The 45-nm-process generation enables Intel to build not only cost-effective large-die products, but also very cost-effective small-die processors. That cost-effectiveness is the impetus for the Atom-CPU-product line, which Intel formally introduced at the Shanghai Intel Developer Forum in early April (Reference 3). Formerly Silverthorne, Atom combines with a single-chip companion device; Intel previously referred to the chip set as Menlow. Atom’s origins derive from the under-development and x86-based Larrabee PC coprocessor, intended for graphics, imaging, physics, and other functions. Intel’s architects determined that they required the ability to cost-effectively embed 16 or more x86 cores on a single Larrabee die and that the out-of-order execution and other exotic attributes of the company’s mainstream CPUs represented overkill for the targeted applications. Consequently, Intel went “back to the future,” dusting off its Pentium III schematics to come up with an area-optimized CPU-core design for Larrabee. The company is attempting to maximize its return on investment by also developing few-physical-core chips that it bases on the Larrabee atomic building block, some also with HyperThreading virtual-multicore support, for power- and cost-sensitive mobile systems.

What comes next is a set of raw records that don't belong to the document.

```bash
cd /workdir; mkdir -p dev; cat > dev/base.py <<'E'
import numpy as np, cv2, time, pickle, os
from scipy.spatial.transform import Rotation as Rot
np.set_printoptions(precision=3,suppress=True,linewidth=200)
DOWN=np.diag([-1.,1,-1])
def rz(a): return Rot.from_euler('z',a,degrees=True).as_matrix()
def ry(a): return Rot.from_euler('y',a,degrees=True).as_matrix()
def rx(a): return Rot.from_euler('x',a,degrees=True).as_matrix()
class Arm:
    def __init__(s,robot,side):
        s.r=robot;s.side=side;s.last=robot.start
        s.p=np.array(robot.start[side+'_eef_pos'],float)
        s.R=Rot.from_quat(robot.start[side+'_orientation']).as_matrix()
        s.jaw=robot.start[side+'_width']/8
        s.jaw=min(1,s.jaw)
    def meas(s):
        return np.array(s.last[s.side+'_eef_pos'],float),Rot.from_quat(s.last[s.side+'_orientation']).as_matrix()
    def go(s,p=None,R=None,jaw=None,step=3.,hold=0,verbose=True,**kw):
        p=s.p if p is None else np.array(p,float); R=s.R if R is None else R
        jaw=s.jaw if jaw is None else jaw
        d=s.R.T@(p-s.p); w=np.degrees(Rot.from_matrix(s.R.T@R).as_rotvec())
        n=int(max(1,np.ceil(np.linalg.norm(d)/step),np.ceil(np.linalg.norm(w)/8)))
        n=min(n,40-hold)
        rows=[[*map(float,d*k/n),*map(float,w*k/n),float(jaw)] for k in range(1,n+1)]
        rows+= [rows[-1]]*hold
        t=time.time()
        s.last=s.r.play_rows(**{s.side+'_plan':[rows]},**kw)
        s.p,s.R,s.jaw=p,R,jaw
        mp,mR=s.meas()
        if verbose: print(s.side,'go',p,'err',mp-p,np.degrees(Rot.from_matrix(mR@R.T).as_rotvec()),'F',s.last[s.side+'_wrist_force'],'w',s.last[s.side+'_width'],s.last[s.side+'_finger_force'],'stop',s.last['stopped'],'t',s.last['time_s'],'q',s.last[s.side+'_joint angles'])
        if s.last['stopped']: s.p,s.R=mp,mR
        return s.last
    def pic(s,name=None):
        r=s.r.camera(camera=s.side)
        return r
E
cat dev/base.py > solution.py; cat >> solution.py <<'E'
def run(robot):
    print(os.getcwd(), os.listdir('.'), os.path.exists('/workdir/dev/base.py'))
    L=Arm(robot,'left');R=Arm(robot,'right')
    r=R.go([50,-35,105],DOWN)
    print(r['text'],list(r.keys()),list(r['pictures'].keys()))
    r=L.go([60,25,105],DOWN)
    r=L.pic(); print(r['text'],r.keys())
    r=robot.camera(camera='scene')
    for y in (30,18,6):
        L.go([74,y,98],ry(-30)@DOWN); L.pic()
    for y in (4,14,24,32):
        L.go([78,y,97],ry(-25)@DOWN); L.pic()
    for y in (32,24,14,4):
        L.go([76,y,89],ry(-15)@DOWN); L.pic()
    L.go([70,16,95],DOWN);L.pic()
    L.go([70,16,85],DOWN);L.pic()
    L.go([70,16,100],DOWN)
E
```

First-generation Atom CPUs come in five versions, with clock speeds that reach 1.86 GHz and a TDP (thermal-design-power) range of 0.65 to 2.4W. Corresponding average- and idle-power ranges are, respectively, 160 to 220 mW and 80 to 100 mW. The partner system-controller hub, available in three versions, features a 3-D graphics core; a hardware-accelerated, high-definition-video-decoding engine; high-definition-audio processing; and support for PCI (peripheral-component-interconnect) Express, USB, and SDIO (secure-digital-input/output) connectivity. And, with long-life-cycle embedded-system designs in mind, Intel promises at least seven years of product support. A planned dual-core Atom variant will be more compelling in low-cost laptop and desktop systems, and Intel also plans an even more integrated single-chip, albeit perhaps multidie, Moorestown Atom family for next year. All in all, after years of stumbling, Intel’s seemingly back in full stride. Perhaps the biggest question on the company’s road map for the remainder of the decade is the degree to which Atom will cannibalize Intel products in a manner that is fiscally unattractive to Intel, instead of broadening the overall x86 market at the expense of competitors, such as ARM, as Intel hopes.